Левина подумала о Георге. После возвращения он стал очень холоден и почти не скрывал презрения к ее работе.

– В семейной жизни случаются осложнения.

– Да. Но… не чувствовать, что значит родить ребенка. – Мысли королевы куда-то уплывали, глаза становились еще печальнее.

Левина начала рисовать, и ей вдруг показалось, что не она сама, что ее рукой водит кто-то невидимый, над кем или чем она не властна.

– Большое искушение для многих – стать соправителем на английском троне.

– Да, мадам.

Елизавета опустила взгляд на рисунки, лежащие у нее на коленях, и, помолчав немного, спросила:

– Это ведь Джейн Грей?

Левина посмотрела на рисунок; внезапно она вспомнила девушку, слепо нащупывавшую плаху, алую струю крови. Картина у нее в памяти была такой живой, что она вздрогнула.

– Да, – ответила она, стараясь не выдать своих чувств. Ей не пойдет на пользу, если она признается в своих симпатиях к Греям.

– Ужасно. Я довольно хорошо ее знала. Она была очень набожной… – Левина старалась по выражению лица королевы угадать, что та имеет в виду, но прочесть мысли Елизаветы было невозможно. – Кажется, вы дружите с ее матерью.

– Да, мы с ней старые друзья. – Левина гадала, на что намекает королева.
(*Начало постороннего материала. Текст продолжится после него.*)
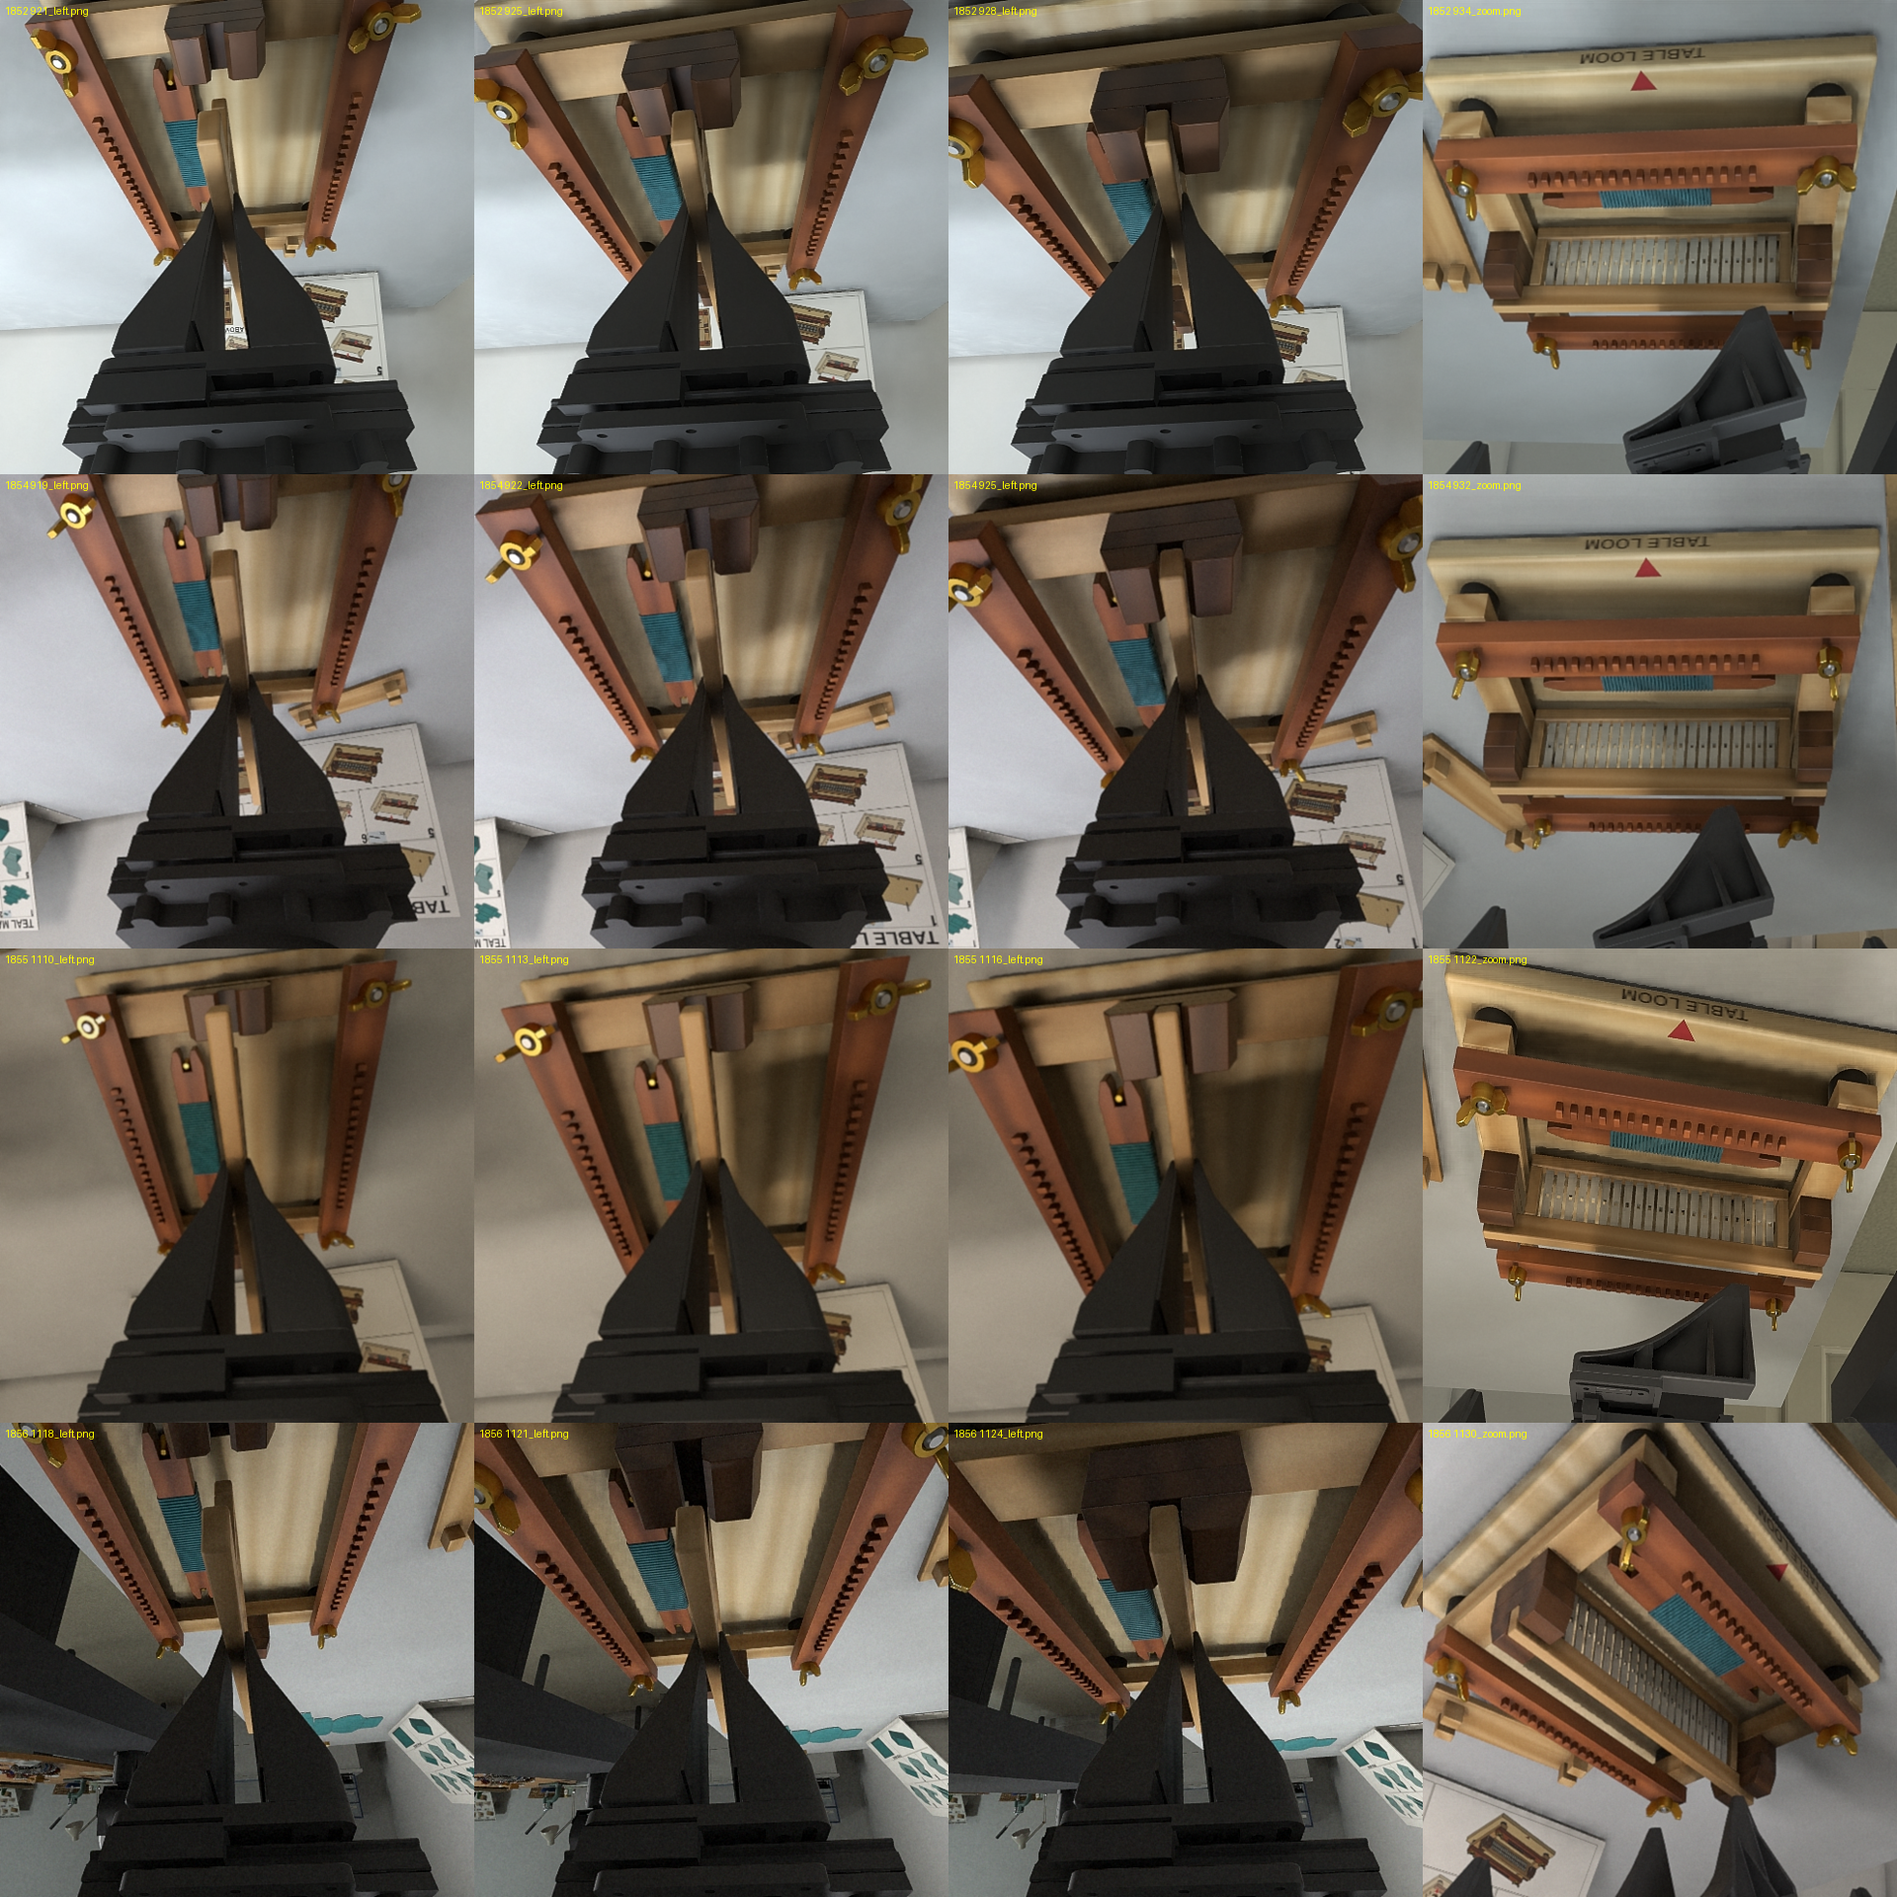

– Я тоже люблю Фрэнсис. Она моя кузина. Но ее дочь, Кэтрин… – Елизавета презрительно поджала губы. – Она так похожа на своего отца! Он в их семье был настоящим государственным изменником. И все они теперь запятнаны из-за него. Генри Грей был слабым человеком. – Она непроизвольно положила руку себе на шею. – А другая сестра, горбунья… Какая она?

– Мэри необычайно умна, мадам. Она тихая и послушная девушка.

– Послушная? Что ж, ей по-другому нельзя, наверное. Если она так уродлива, как говорят, ей придется очень постараться, чтобы кому-то понравиться… хотя бы для того, чтобы ее не считали дьявольским отродьем. – Елизавета усмехнулась; Левина решила, что королева иронизирует. – Но раз она, как вы говорите, умна, значит, она это понимает?

– Леди Кэтрин также послушна – по-своему. – Левина решила, что стоит хотя бы попытаться изменить мнение королевы о бедной опальной девушке.

– Я бы не назвала ее послушной; от нее одни неприятности – причем самого худшего сорта. – Елизавета жестом приказала Сесилу подойти. – Мистрис Теерлинк, к сожалению, я должна заняться делами.

Левина начала собирать вещи, спрашивая себя, что Елизавета имела в виду под словами "неприятности самого худшего сорта". Она наблюдала, как Сесил раскладывает принесенные миниатюры, извлекая их из рукава, словно фокусник.

– Вот, – сказал он, поднося ближе одну миниатюру, – эрцгерцог Карл.

– Габсбург, Сесил? – нахмурилась Елизавета. – Кажется, партией с Габсбургом вы собираетесь нанести встречный удар нашей шотландской кузине, которая, судя по всему, претендует на наш престол и хочет отдать его французу?

– Она имеет в виду Марию Шотландскую, которая вышла за французского дофина, – прошептала мистрис Сент-Лоу, которая уселась рядом с Левиной.